– Куда идти?
На Окару уставилась пара горящих сожалением глаз. Ей хотелось увидеть Доара, а Рин, похоже, замыслил испытать ее терпение на прочность.
– Ты уверена, что хочешь продолжить с капитаном с того места, на котором вы остановились? – тяжко вздохнул парень и задумчиво посмотрел на закрытую дверь.
В его глазах светилось понимание. «Он все-таки понял», – мысленно застонала Окара и смущенно потупилась. Но, на удивление, друг не осуждал ее, не распылялся на презрение. Он единственный на ее памяти искренне переживал за нее.
– Я… – рассматривая росу на цветах, пролепетала она.
– Постой!
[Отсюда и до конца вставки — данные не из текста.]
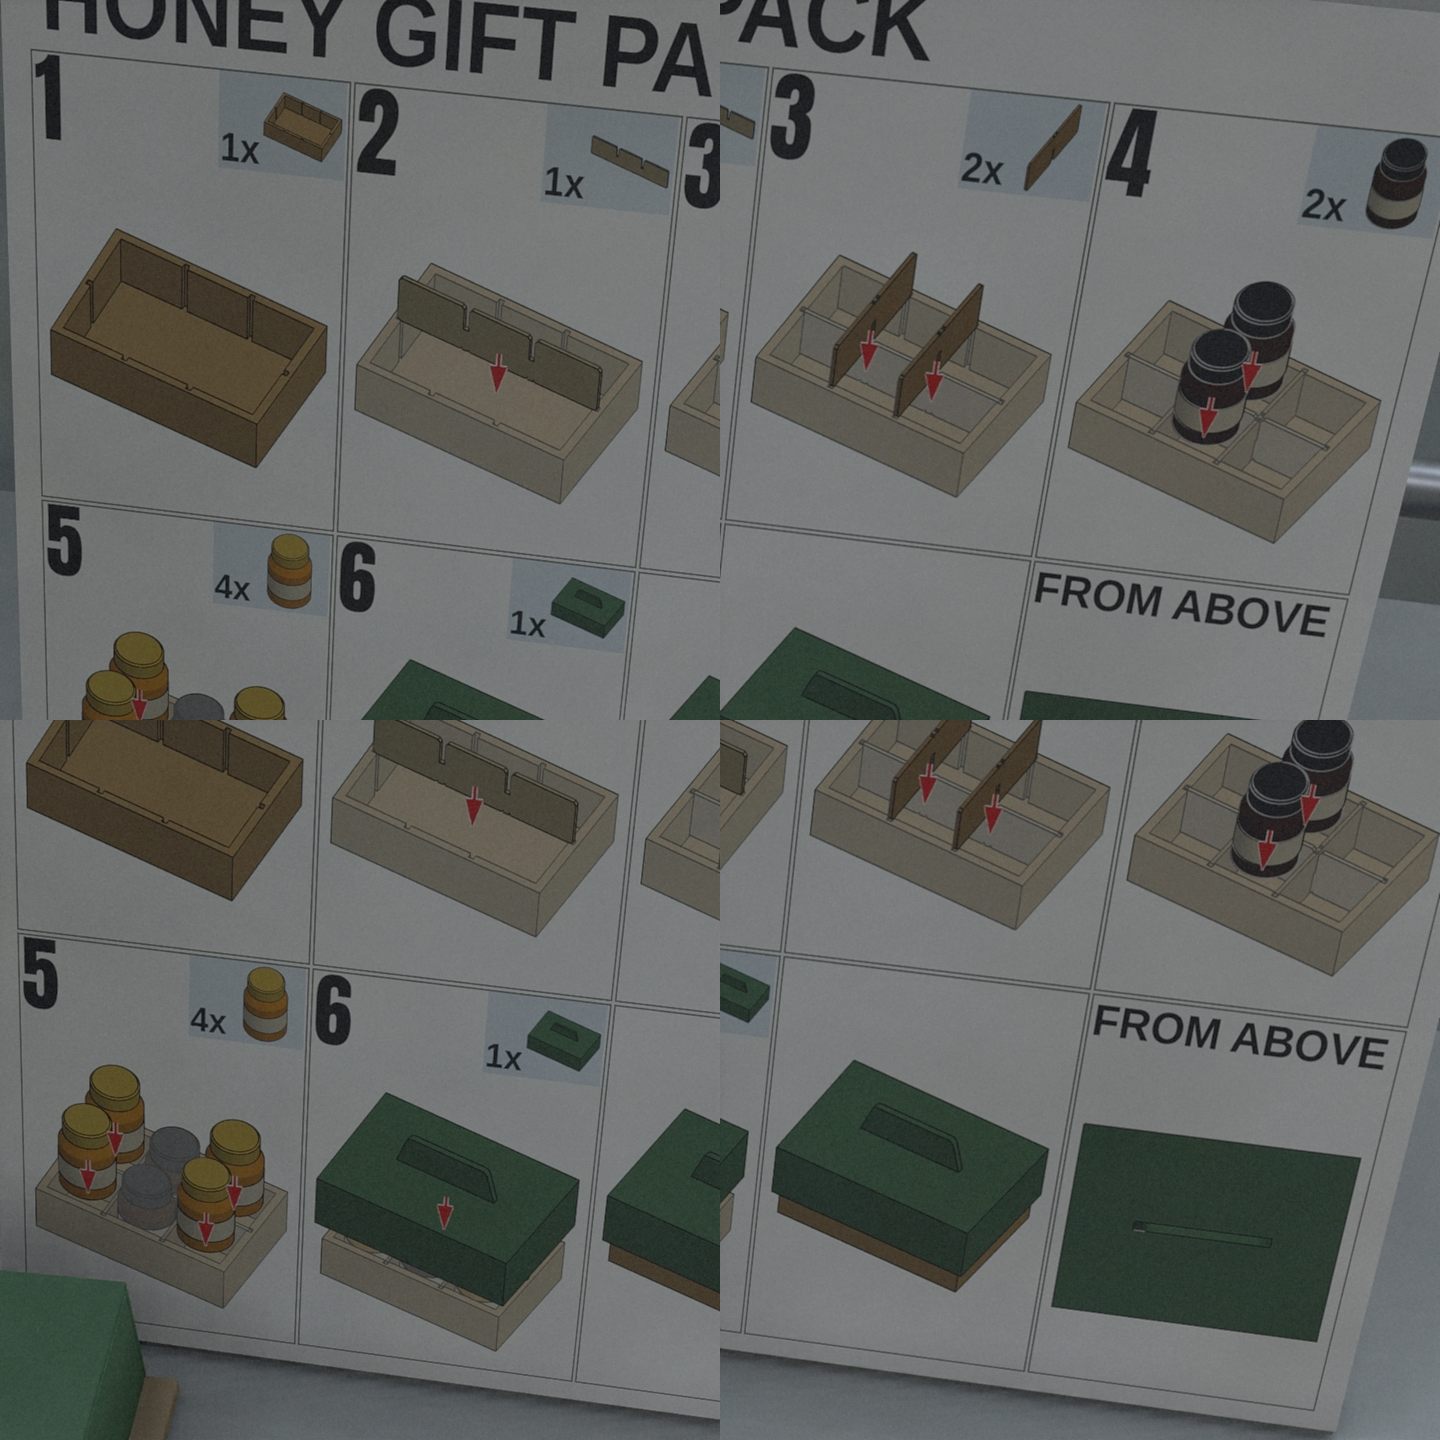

Не знаю, думала ли ты о том, чтобы покинуть корабль… В общем, сейчас лучшее время для этого, – мягко тронул ее за локоть Рин. – Доар не станет тебя преследовать. Я помогу устроиться на суше. Ты не будешь прозябать в нищете. Окара, ты сделала для корабельной команды невозможное. Ты напомнила нам, что мы сумеречники, а сумеречники своих не предают ни в бою, ни на борту. Вступив в бой с бестелесным, ты спасла команду от посмертного клейма позора, падающего и на семьи трусов. Ты не выдала сестре Дарину. Она пришла и сама призналась капитану в содеянном. Это она отравила сокетов. Я смотрю, ты не удивлена.
Девушка кивнула и ощутила теплые влажные дорожки на щеках. Она плачет? Быть такого не может. Неужели ей и в самом деле не хотелось покидать это негостеприимное место? Неужели сокеты, служившие на корабле, стали для нее роднее настоящей семьи, отказавшейся от нее?
Она смахнула с лица слезы и взволнованно выдохнула:
– Я никуда не уйду, не оставлю его. Не в этот раз.
Проем, ведущий на нижнюю палубу, заслонила мощная фигура. Окара перевела взгляд. При виде мрачного, невозмутимого и при этом не менее любимого бессмертного к ее горлу подступил новый ком.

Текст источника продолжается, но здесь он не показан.